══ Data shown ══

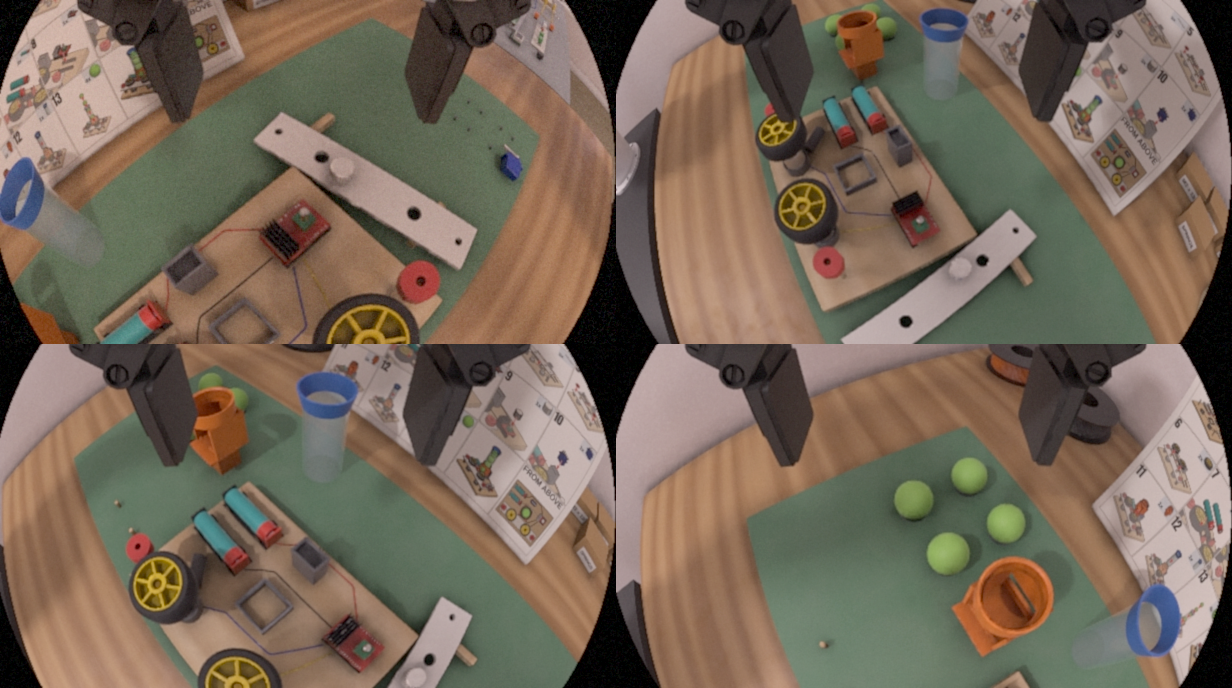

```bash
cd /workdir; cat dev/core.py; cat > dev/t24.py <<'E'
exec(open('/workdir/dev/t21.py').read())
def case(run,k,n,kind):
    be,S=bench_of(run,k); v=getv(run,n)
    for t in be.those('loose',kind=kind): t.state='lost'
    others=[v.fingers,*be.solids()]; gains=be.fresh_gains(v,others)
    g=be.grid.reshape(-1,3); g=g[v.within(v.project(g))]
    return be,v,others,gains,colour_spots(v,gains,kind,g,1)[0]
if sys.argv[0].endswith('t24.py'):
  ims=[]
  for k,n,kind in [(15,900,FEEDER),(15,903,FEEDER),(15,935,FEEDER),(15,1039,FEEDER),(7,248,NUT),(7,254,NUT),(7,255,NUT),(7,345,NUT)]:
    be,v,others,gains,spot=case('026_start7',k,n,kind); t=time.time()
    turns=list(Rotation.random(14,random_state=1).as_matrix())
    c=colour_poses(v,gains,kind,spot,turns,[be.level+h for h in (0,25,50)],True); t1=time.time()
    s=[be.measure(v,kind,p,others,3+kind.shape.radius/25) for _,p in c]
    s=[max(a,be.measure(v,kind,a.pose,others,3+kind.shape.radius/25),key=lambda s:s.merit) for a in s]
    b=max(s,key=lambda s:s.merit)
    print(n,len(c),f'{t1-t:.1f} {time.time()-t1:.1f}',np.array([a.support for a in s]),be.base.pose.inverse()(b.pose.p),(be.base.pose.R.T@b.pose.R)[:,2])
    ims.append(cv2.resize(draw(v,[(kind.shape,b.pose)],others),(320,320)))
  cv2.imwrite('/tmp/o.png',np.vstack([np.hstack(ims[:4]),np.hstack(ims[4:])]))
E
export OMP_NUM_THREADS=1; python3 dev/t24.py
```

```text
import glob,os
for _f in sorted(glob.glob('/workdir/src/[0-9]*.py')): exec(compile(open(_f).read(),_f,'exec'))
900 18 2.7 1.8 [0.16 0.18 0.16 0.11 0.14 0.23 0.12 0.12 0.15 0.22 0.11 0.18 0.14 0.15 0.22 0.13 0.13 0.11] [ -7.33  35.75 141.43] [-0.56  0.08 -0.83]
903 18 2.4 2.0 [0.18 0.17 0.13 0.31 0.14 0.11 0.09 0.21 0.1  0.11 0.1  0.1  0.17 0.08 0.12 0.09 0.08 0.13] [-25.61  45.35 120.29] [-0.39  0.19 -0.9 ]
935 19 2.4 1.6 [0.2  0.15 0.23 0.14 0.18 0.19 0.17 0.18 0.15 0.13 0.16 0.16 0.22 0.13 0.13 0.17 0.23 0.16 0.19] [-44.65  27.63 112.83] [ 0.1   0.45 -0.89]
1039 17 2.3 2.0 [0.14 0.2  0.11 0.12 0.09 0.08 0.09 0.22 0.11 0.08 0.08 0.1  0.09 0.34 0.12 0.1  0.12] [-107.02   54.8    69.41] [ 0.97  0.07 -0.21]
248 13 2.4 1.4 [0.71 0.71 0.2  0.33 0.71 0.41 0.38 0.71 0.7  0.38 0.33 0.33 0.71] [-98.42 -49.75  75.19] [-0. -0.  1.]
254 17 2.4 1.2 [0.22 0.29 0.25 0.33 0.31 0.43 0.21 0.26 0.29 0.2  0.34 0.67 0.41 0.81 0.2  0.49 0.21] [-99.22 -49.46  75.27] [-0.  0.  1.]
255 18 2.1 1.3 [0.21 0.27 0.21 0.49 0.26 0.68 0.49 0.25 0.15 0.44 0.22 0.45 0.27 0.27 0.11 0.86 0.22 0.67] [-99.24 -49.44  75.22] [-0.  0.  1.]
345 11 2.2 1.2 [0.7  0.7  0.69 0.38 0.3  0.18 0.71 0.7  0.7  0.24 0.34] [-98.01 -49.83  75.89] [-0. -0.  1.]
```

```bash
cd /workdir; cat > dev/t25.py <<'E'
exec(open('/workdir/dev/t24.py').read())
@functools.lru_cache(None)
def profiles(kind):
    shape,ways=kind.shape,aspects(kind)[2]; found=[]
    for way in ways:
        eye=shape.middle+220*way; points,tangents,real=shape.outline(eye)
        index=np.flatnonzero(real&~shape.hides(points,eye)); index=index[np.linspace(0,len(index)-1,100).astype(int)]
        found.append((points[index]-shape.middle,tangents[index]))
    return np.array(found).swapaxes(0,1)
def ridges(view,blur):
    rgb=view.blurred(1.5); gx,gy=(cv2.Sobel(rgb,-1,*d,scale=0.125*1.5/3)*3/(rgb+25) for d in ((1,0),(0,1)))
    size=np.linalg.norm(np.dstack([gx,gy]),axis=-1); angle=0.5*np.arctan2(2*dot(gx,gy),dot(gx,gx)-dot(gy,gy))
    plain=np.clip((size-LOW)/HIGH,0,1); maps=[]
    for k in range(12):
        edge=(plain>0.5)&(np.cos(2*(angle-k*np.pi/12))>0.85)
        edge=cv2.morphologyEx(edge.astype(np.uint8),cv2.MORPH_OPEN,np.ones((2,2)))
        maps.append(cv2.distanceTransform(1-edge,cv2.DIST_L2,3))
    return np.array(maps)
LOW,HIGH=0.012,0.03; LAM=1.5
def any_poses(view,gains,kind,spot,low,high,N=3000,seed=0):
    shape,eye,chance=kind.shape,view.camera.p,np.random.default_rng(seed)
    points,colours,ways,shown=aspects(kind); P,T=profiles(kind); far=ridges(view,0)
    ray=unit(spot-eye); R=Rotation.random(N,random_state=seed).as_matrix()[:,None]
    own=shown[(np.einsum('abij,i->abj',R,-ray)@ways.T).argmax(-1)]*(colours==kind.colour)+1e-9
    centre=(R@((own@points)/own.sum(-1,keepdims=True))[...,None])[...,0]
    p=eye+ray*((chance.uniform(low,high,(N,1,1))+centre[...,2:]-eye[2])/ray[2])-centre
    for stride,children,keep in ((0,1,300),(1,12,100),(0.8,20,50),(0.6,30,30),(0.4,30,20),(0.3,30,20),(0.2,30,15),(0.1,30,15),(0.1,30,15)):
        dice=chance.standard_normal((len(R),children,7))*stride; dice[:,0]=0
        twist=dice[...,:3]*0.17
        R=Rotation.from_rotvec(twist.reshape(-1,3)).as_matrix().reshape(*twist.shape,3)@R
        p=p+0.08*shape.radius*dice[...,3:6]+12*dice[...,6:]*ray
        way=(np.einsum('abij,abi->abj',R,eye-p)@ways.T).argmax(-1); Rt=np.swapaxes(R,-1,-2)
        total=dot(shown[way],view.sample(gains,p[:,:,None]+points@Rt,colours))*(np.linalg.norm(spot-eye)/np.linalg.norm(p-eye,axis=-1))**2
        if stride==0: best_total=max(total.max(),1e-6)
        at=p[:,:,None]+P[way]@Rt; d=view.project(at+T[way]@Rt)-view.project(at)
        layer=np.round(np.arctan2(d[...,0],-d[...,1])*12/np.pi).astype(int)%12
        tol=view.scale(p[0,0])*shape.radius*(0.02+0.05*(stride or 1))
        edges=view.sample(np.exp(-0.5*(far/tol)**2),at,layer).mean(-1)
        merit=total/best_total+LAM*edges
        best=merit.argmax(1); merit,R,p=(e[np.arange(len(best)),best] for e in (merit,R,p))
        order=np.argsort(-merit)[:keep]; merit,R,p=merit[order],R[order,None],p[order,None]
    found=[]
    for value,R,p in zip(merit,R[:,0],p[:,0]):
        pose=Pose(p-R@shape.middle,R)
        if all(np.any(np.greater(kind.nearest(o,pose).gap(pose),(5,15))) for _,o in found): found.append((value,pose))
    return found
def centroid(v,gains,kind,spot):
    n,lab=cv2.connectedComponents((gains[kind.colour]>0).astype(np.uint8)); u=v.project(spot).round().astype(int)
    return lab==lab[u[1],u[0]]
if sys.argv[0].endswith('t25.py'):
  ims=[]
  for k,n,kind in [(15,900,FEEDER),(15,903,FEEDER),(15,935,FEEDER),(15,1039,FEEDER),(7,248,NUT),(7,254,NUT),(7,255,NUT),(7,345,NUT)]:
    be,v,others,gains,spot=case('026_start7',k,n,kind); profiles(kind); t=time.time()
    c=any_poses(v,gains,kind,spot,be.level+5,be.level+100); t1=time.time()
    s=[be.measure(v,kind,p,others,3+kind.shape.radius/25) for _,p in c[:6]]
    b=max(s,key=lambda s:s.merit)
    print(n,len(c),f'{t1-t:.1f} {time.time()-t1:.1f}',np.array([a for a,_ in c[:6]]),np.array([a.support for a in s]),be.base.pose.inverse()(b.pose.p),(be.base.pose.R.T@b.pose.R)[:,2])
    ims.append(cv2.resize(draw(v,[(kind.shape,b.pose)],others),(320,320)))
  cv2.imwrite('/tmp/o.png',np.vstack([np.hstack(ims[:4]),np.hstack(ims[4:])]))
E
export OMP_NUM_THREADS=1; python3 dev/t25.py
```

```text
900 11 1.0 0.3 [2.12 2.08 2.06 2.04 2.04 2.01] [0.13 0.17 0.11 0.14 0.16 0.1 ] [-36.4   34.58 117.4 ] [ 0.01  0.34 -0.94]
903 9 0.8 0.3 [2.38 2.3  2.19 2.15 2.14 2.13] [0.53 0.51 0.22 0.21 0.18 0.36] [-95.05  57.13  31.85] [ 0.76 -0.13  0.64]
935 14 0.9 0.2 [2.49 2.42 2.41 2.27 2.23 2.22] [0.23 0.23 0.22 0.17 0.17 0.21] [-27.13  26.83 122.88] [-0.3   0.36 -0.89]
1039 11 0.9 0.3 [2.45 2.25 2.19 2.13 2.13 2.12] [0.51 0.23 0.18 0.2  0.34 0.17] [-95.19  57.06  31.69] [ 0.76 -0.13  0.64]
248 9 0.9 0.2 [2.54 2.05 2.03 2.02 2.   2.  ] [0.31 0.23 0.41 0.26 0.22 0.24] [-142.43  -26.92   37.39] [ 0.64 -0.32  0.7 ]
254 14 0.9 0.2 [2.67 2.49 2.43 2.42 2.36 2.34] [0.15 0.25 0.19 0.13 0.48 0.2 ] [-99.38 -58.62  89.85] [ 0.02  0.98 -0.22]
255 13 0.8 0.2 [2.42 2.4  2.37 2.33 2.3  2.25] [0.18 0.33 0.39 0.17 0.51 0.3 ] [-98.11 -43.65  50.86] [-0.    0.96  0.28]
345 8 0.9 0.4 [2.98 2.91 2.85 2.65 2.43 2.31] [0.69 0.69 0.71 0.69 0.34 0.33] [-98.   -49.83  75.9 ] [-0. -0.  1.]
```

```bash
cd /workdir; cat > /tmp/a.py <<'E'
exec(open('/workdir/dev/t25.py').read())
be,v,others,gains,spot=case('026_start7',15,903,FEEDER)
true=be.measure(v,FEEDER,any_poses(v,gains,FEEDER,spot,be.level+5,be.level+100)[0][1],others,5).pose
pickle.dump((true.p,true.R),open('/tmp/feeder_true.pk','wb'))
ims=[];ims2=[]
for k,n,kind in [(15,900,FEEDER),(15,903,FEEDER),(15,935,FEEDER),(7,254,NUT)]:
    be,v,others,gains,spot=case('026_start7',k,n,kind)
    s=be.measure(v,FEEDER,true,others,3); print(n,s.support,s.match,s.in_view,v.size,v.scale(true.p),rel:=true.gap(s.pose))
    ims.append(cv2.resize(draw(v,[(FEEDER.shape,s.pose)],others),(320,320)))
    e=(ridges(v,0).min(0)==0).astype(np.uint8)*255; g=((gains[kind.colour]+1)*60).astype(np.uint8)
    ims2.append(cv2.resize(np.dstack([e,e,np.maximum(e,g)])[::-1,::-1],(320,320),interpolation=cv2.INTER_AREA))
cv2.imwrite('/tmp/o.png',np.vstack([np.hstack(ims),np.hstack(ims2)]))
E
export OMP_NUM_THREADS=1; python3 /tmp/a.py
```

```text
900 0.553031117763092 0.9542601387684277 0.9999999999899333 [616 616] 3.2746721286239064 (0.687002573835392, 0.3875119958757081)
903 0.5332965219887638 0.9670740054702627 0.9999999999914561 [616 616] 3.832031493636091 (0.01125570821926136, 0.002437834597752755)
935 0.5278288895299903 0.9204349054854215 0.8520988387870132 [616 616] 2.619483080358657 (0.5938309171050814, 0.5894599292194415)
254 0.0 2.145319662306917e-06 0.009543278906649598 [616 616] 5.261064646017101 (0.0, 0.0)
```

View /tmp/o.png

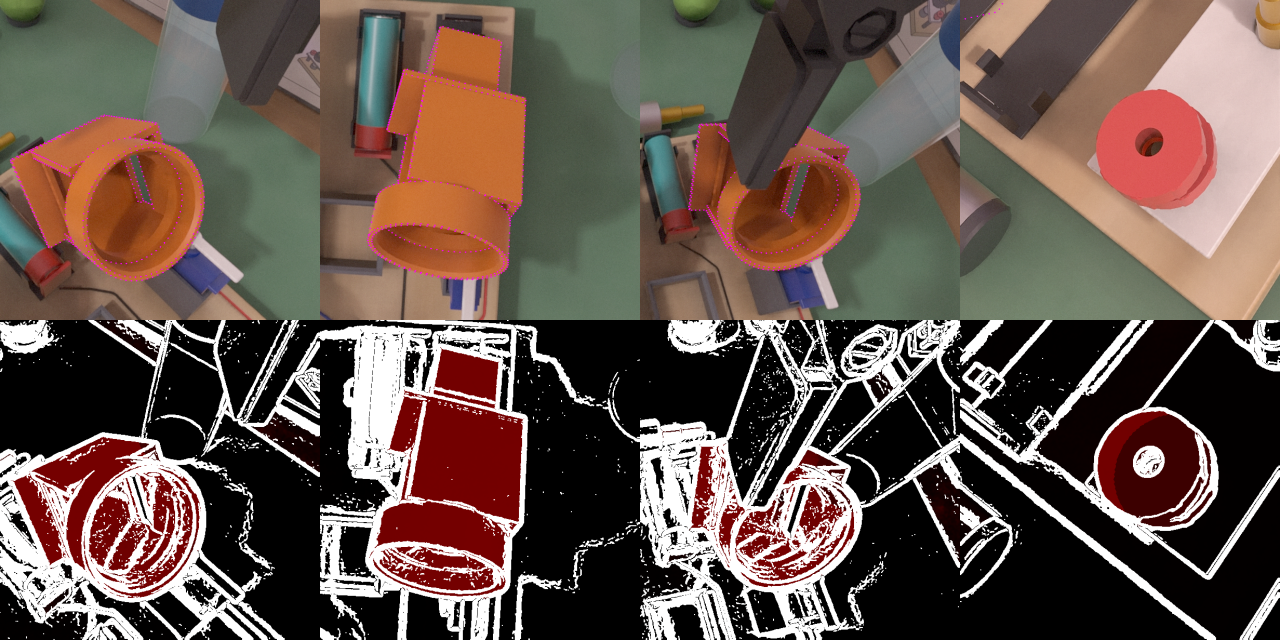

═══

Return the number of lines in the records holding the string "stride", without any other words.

4